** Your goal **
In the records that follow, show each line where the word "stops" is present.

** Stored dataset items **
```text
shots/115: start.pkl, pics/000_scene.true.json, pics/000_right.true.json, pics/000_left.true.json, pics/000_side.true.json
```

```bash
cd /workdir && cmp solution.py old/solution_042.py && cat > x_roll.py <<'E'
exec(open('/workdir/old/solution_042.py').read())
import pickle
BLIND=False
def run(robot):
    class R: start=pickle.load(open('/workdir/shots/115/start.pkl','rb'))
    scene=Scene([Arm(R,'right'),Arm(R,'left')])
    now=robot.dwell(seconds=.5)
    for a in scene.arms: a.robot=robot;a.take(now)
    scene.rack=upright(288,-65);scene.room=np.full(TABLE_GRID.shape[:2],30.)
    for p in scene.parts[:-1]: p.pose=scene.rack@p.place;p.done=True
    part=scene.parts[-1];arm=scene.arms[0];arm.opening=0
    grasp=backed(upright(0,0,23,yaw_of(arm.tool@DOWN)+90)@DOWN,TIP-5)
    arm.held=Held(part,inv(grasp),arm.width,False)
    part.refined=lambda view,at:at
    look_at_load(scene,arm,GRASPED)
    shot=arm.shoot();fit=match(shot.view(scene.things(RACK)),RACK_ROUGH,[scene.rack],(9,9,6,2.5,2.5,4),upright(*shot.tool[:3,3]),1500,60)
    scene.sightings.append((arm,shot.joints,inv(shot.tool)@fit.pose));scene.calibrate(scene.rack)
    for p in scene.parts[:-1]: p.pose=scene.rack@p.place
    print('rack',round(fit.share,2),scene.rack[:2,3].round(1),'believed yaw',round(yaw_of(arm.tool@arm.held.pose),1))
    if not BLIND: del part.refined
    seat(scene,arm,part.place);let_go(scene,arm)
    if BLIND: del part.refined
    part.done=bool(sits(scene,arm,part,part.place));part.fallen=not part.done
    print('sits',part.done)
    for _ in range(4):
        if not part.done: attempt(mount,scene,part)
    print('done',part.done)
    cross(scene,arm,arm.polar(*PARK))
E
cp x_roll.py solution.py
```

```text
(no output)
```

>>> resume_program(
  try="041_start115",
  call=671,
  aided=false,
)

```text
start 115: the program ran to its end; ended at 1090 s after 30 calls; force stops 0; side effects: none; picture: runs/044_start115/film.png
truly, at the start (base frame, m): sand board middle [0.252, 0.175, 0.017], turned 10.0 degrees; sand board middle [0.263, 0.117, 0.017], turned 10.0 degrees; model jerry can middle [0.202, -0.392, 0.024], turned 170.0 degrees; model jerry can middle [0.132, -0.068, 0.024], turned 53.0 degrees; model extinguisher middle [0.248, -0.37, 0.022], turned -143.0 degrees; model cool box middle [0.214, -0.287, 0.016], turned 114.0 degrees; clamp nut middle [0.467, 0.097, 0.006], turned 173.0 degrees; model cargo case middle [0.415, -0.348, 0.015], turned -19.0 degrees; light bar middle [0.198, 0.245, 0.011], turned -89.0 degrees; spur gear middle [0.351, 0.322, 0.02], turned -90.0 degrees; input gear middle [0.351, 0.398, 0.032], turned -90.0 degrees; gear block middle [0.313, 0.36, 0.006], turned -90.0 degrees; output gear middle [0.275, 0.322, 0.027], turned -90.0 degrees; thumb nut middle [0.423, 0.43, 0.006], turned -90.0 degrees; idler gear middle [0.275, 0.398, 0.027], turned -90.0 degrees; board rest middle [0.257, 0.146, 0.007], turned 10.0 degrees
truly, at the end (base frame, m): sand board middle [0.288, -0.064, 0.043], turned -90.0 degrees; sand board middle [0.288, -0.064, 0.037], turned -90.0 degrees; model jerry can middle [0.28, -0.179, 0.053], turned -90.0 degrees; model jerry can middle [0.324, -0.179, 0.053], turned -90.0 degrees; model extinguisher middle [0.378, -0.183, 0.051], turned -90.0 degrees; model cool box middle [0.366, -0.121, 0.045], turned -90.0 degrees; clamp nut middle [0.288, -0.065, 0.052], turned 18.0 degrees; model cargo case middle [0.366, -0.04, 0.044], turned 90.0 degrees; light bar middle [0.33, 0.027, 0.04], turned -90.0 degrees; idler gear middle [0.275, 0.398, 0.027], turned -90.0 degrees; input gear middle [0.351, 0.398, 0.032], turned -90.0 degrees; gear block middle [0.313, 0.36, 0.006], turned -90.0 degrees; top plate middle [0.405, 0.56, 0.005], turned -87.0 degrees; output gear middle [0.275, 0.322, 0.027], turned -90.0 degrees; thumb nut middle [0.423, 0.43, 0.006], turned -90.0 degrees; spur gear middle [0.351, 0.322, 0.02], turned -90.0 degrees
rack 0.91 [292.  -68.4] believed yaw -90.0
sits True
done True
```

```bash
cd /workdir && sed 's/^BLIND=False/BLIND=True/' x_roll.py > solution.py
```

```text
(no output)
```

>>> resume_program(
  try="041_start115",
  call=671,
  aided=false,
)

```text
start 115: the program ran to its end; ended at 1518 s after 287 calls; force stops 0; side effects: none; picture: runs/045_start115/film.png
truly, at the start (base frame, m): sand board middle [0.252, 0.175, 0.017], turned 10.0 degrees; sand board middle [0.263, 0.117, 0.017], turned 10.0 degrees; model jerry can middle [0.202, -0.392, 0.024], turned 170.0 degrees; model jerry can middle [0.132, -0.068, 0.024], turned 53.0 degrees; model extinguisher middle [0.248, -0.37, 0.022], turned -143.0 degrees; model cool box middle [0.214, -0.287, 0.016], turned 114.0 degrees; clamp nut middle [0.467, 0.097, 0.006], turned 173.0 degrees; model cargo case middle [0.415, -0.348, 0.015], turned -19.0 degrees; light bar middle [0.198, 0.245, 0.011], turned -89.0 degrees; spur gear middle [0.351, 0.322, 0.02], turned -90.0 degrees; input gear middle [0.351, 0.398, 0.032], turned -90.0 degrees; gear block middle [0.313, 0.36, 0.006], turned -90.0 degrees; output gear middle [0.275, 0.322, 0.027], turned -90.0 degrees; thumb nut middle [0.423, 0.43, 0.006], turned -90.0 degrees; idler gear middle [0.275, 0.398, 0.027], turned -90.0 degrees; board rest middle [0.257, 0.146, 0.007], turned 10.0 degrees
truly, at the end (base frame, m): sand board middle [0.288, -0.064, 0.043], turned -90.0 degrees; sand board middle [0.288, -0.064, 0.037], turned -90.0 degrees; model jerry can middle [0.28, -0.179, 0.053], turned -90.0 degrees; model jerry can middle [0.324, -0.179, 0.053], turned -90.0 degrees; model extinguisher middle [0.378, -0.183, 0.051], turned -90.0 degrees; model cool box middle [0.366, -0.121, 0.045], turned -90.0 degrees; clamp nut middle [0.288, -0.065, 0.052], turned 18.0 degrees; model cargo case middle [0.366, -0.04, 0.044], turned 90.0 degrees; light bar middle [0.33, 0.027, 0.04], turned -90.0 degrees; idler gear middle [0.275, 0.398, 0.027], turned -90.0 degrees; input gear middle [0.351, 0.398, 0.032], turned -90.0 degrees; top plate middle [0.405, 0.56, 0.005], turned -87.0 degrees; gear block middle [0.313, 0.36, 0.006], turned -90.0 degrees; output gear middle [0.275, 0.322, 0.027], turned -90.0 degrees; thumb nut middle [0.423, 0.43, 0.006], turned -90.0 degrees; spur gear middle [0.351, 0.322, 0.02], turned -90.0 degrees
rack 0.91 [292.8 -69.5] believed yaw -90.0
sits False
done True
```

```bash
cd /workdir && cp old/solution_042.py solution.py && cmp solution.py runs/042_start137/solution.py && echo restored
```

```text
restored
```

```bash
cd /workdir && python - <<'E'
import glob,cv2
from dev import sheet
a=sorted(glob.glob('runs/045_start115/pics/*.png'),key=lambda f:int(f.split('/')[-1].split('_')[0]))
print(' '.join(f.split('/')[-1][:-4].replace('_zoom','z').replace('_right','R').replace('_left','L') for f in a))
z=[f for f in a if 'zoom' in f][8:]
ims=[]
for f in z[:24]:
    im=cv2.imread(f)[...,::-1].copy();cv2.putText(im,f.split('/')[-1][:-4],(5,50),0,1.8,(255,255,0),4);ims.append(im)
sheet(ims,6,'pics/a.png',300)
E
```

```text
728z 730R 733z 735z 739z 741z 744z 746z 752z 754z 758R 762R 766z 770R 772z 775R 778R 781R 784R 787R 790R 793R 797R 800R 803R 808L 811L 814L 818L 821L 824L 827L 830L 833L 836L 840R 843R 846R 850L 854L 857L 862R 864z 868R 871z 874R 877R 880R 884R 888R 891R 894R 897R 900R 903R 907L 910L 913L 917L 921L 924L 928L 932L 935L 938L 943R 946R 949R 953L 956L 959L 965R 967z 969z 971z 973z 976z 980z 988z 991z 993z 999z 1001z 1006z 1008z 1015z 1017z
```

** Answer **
start 115: the program ran to its end; ended at 1090 s after 30 calls; force stops 0; side effects: none; picture: runs/044_start115/film.png
start 115: the program ran to its end; ended at 1518 s after 287 calls; force stops 0; side effects: none; picture: runs/045_start115/film.png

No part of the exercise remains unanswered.